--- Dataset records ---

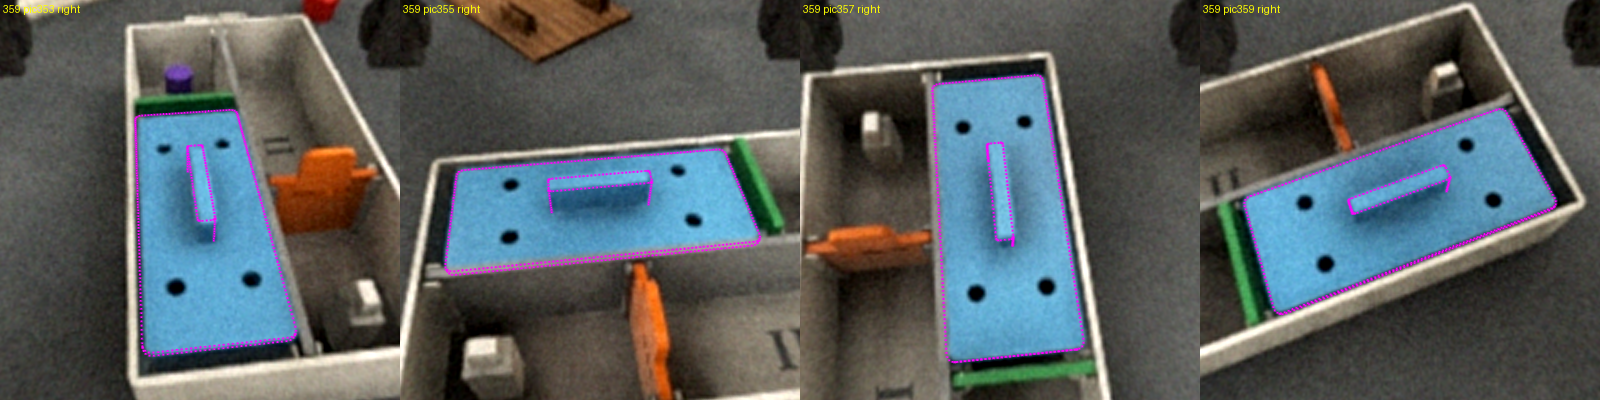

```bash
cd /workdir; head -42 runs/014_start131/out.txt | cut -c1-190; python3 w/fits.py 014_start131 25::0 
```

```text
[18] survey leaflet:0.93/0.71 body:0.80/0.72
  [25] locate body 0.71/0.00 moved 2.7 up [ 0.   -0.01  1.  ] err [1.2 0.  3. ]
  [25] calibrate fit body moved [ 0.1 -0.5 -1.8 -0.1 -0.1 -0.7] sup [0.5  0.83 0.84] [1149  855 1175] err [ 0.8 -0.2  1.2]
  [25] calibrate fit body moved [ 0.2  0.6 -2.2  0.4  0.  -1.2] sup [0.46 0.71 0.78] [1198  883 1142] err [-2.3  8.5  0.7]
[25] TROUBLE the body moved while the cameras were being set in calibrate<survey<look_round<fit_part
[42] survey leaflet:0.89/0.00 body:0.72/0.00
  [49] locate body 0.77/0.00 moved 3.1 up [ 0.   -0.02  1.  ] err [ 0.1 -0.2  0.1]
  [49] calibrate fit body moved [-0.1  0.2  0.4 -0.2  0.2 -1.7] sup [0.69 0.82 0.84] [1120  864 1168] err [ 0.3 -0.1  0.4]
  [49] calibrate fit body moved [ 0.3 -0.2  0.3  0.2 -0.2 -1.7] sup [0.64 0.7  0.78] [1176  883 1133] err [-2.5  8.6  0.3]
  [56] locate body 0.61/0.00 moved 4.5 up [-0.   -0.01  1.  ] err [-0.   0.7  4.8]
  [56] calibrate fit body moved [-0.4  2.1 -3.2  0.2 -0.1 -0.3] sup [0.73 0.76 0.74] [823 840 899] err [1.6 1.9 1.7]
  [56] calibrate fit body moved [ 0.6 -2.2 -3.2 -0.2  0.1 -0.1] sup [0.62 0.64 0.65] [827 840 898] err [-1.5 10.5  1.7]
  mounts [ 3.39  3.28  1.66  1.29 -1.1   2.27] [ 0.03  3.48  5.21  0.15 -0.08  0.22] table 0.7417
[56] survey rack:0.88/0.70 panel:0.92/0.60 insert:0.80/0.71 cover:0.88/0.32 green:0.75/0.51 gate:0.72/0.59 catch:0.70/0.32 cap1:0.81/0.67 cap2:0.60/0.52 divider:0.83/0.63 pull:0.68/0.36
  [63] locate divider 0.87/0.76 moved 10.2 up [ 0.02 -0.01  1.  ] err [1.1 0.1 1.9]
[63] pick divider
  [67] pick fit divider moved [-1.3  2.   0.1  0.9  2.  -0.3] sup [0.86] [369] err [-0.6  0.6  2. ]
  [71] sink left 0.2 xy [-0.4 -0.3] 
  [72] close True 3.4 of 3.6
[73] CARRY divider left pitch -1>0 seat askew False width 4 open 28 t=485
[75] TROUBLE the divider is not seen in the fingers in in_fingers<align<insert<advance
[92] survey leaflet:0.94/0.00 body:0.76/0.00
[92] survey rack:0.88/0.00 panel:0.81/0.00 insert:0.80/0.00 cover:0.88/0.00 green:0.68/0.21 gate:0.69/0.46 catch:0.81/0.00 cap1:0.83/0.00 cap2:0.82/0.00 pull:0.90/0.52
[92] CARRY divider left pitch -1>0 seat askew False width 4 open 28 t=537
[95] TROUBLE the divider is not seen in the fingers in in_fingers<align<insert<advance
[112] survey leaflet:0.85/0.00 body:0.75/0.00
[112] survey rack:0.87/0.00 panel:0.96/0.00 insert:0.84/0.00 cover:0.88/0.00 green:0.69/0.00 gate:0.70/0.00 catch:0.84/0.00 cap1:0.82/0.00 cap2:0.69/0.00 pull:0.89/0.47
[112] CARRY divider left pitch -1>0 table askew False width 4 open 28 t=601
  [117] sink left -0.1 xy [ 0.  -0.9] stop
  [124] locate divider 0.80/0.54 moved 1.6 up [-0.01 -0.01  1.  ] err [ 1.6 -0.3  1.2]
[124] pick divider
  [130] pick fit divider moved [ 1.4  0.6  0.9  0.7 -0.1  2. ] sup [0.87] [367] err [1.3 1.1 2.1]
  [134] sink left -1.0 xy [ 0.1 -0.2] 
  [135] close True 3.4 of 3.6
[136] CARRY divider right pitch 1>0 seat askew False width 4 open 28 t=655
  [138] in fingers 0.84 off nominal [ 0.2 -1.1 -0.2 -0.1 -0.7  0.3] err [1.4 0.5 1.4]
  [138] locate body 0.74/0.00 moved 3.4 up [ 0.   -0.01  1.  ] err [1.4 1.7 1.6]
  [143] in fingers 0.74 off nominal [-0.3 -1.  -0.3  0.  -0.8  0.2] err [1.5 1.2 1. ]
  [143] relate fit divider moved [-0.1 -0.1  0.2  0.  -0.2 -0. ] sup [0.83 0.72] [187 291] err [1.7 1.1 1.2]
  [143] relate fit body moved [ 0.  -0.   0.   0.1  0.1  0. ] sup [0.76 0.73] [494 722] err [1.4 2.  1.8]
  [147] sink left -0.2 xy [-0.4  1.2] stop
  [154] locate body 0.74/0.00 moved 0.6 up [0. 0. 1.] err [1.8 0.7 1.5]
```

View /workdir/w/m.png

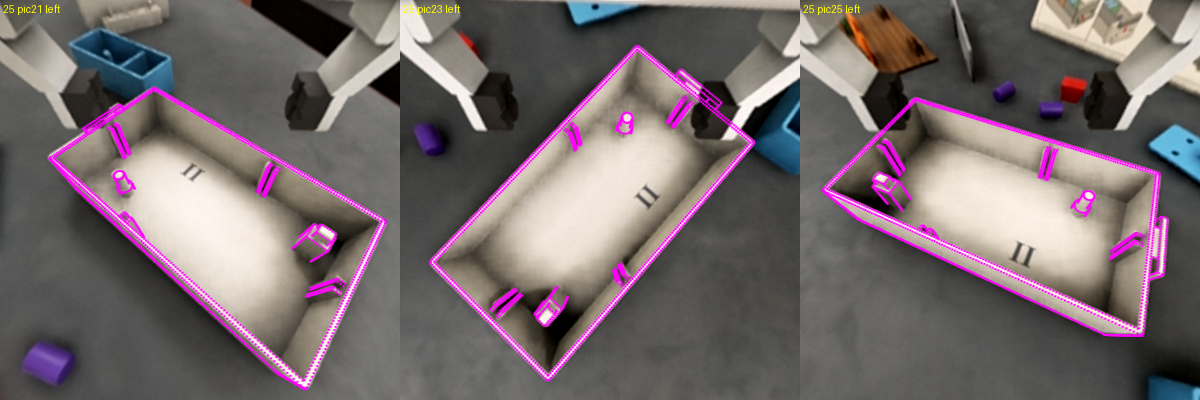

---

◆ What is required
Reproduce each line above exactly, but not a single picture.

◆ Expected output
```bash
cd /workdir; head -42 runs/014_start131/out.txt | cut -c1-190; python3 w/fits.py 014_start131 25::0 
```

```text
[18] survey leaflet:0.93/0.71 body:0.80/0.72
  [25] locate body 0.71/0.00 moved 2.7 up [ 0.   -0.01  1.  ] err [1.2 0.  3. ]
  [25] calibrate fit body moved [ 0.1 -0.5 -1.8 -0.1 -0.1 -0.7] sup [0.5  0.83 0.84] [1149  855 1175] err [ 0.8 -0.2  1.2]
  [25] calibrate fit body moved [ 0.2  0.6 -2.2  0.4  0.  -1.2] sup [0.46 0.71 0.78] [1198  883 1142] err [-2.3  8.5  0.7]
[25] TROUBLE the body moved while the cameras were being set in calibrate<survey<look_round<fit_part
[42] survey leaflet:0.89/0.00 body:0.72/0.00
  [49] locate body 0.77/0.00 moved 3.1 up [ 0.   -0.02  1.  ] err [ 0.1 -0.2  0.1]
  [49] calibrate fit body moved [-0.1  0.2  0.4 -0.2  0.2 -1.7] sup [0.69 0.82 0.84] [1120  864 1168] err [ 0.3 -0.1  0.4]
  [49] calibrate fit body moved [ 0.3 -0.2  0.3  0.2 -0.2 -1.7] sup [0.64 0.7  0.78] [1176  883 1133] err [-2.5  8.6  0.3]
  [56] locate body 0.61/0.00 moved 4.5 up [-0.   -0.01  1.  ] err [-0.   0.7  4.8]
  [56] calibrate fit body moved [-0.4  2.1 -3.2  0.2 -0.1 -0.3] sup [0.73 0.76 0.74] [823 840 899] err [1.6 1.9 1.7]
  [56] calibrate fit body moved [ 0.6 -2.2 -3.2 -0.2  0.1 -0.1] sup [0.62 0.64 0.65] [827 840 898] err [-1.5 10.5  1.7]
  mounts [ 3.39  3.28  1.66  1.29 -1.1   2.27] [ 0.03  3.48  5.21  0.15 -0.08  0.22] table 0.7417
[56] survey rack:0.88/0.70 panel:0.92/0.60 insert:0.80/0.71 cover:0.88/0.32 green:0.75/0.51 gate:0.72/0.59 catch:0.70/0.32 cap1:0.81/0.67 cap2:0.60/0.52 divider:0.83/0.63 pull:0.68/0.36
  [63] locate divider 0.87/0.76 moved 10.2 up [ 0.02 -0.01  1.  ] err [1.1 0.1 1.9]
[63] pick divider
  [67] pick fit divider moved [-1.3  2.   0.1  0.9  2.  -0.3] sup [0.86] [369] err [-0.6  0.6  2. ]
  [71] sink left 0.2 xy [-0.4 -0.3] 
  [72] close True 3.4 of 3.6
[73] CARRY divider left pitch -1>0 seat askew False width 4 open 28 t=485
[75] TROUBLE the divider is not seen in the fingers in in_fingers<align<insert<advance
[92] survey leaflet:0.94/0.00 body:0.76/0.00
[92] survey rack:0.88/0.00 panel:0.81/0.00 insert:0.80/0.00 cover:0.88/0.00 green:0.68/0.21 gate:0.69/0.46 catch:0.81/0.00 cap1:0.83/0.00 cap2:0.82/0.00 pull:0.90/0.52
[92] CARRY divider left pitch -1>0 seat askew False width 4 open 28 t=537
[95] TROUBLE the divider is not seen in the fingers in in_fingers<align<insert<advance
[112] survey leaflet:0.85/0.00 body:0.75/0.00
[112] survey rack:0.87/0.00 panel:0.96/0.00 insert:0.84/0.00 cover:0.88/0.00 green:0.69/0.00 gate:0.70/0.00 catch:0.84/0.00 cap1:0.82/0.00 cap2:0.69/0.00 pull:0.89/0.47
[112] CARRY divider left pitch -1>0 table askew False width 4 open 28 t=601
  [117] sink left -0.1 xy [ 0.  -0.9] stop
  [124] locate divider 0.80/0.54 moved 1.6 up [-0.01 -0.01  1.  ] err [ 1.6 -0.3  1.2]
[124] pick divider
  [130] pick fit divider moved [ 1.4  0.6  0.9  0.7 -0.1  2. ] sup [0.87] [367] err [1.3 1.1 2.1]
  [134] sink left -1.0 xy [ 0.1 -0.2] 
  [135] close True 3.4 of 3.6
[136] CARRY divider right pitch 1>0 seat askew False width 4 open 28 t=655
  [138] in fingers 0.84 off nominal [ 0.2 -1.1 -0.2 -0.1 -0.7  0.3] err [1.4 0.5 1.4]
  [138] locate body 0.74/0.00 moved 3.4 up [ 0.   -0.01  1.  ] err [1.4 1.7 1.6]
  [143] in fingers 0.74 off nominal [-0.3 -1.  -0.3  0.  -0.8  0.2] err [1.5 1.2 1. ]
  [143] relate fit divider moved [-0.1 -0.1  0.2  0.  -0.2 -0. ] sup [0.83 0.72] [187 291] err [1.7 1.1 1.2]
  [143] relate fit body moved [ 0.  -0.   0.   0.1  0.1  0. ] sup [0.76 0.73] [494 722] err [1.4 2.  1.8]
  [147] sink left -0.2 xy [-0.4  1.2] stop
  [154] locate body 0.74/0.00 moved 0.6 up [0. 0. 1.] err [1.8 0.7 1.5]
```

View /workdir/w/m.png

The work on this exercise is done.